Another thing: Thinking of isolation (or absorption) and coupling as opposites that can be achieved in any practical application is appealing and makes for great audiophile arguments, but it's really of little use in seeking the right kind of vibration control in your system. I'd suggest that every effective vibration control approach relies on both coupling and isolation/absorption.

The basic idea is to use coupling to make your audio component just a piece of a larger mechanical system that can deal with the vibrations to which your component is subjected. The larger system should have the characteristic of absorbing vibrations that are harmful to the propagation of the audio signal and releasing that energy (it has to go somewhere) in a way that is not harmful to the audio signal. Thus, the system has to have a sink for harmful vibrations, and the parts of the system have to be coupled together in order for that sink to be of any benefit against vibrations generated by or reaching the component.

We might place magazines or a specially designed, heavy block on top of a component, using gravity to do the coupling that effectively changes the component's cabinet so as not to resonate at harmful frequencies. We might put the component on gel footers. Gravity couples the component to the compliant footers, which absorb detrimental vibrations and dissipate the absorbed energy as heat. We might put the component on a Neuance, BDR or some other shelf with appropriate energy dissipation properties. Again, gravity acting on the mass of the component does the coupling. We may seek to use cones or weights to increase the coupling of the component to the shelf, but then we have to be careful about the vibrational qualities of those items that we've introduced into the system. We might couple our components to a heavy, sand-filled rack or rack with suspension system, depending on the rack itself to serve the absorption and isolation functions.

As an extreme, we could mass load and clamp our component to a rack whose legs are sunk into a concrete piling buried deep into the ground, in an attempt to make our vibration control system really huge and use the earth itself as the sink. If we chose our materials right, this should have benefits -- certainly floor-borne vibrations would be eliminated -- but I don't know how much of a problem ground-borne vibrations would be. I would bet that you would experience a net gain, but anyway, that is getting a little impractical.

I really am unconvinced that any commercial equipment rack relies on the principal of coupling the component to the ground for its success. Such a rack would be way too specialized. It might work on a concrete pad, for example, but, as Fiddler has said, how could this rack be effective for audiophiles that had their systems on any floor but the ground floor or basement?
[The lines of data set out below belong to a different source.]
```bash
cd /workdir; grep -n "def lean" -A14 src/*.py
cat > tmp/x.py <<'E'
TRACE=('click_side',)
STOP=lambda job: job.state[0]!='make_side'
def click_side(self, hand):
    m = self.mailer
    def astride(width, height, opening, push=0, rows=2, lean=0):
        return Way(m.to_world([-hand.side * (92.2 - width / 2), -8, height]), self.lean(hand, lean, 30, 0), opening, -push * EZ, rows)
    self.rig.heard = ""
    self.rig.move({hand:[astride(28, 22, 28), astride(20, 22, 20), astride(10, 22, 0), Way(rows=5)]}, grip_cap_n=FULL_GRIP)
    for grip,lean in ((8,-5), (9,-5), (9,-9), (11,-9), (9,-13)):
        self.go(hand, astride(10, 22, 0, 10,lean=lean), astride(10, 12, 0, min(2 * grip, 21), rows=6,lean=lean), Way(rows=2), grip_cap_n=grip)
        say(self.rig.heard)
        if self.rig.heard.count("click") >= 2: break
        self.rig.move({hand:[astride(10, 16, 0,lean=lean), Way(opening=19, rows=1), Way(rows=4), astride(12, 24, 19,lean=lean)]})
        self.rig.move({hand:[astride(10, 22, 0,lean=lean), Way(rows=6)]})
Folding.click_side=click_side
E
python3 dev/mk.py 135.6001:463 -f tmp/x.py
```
In Audiogon discussions, we've come to associate Sistrum equipment with the claim of "draining vibrations to the ground". But Robert of Starsound has posted that, by design, Sistrum racks vibrate like crazy, and he described the shelves of the racks as "rattle traps". To me, this sounds like a rack that derives it's effectiveness from materials and design that allow the rack to dissipate absorbed energy at frequencies too high to significantly affect the propagation of the audio signal. This is a strategy that is used by makers of rigid, lightweight equipment.

I'm not a person with any special technical expertise, but I do try to understand things in a practical, hype-free way. Please feel free to comment on my analysis.

My real point is that enjoying high fidelity sound really is a more complicated task than can be accomplished by following dogmas like "only use coupling" and "only use isolation". Coupling vs. isolation is a false dichotomy. I've done some but not a huge amount of experimentation with vibration control. I know it makes a significant difference, but I hope anyone just starting out will not be intimidated from experimenting with different approaches, including -- horrors! -- mixing so-called coupling devices with so-called absorption devices. As is the case with many other aspects of hifi discussed on this site, simple, universal formulas about hifi make for good debates and marketing pitches, but relying on them to build your system is a fool's errand.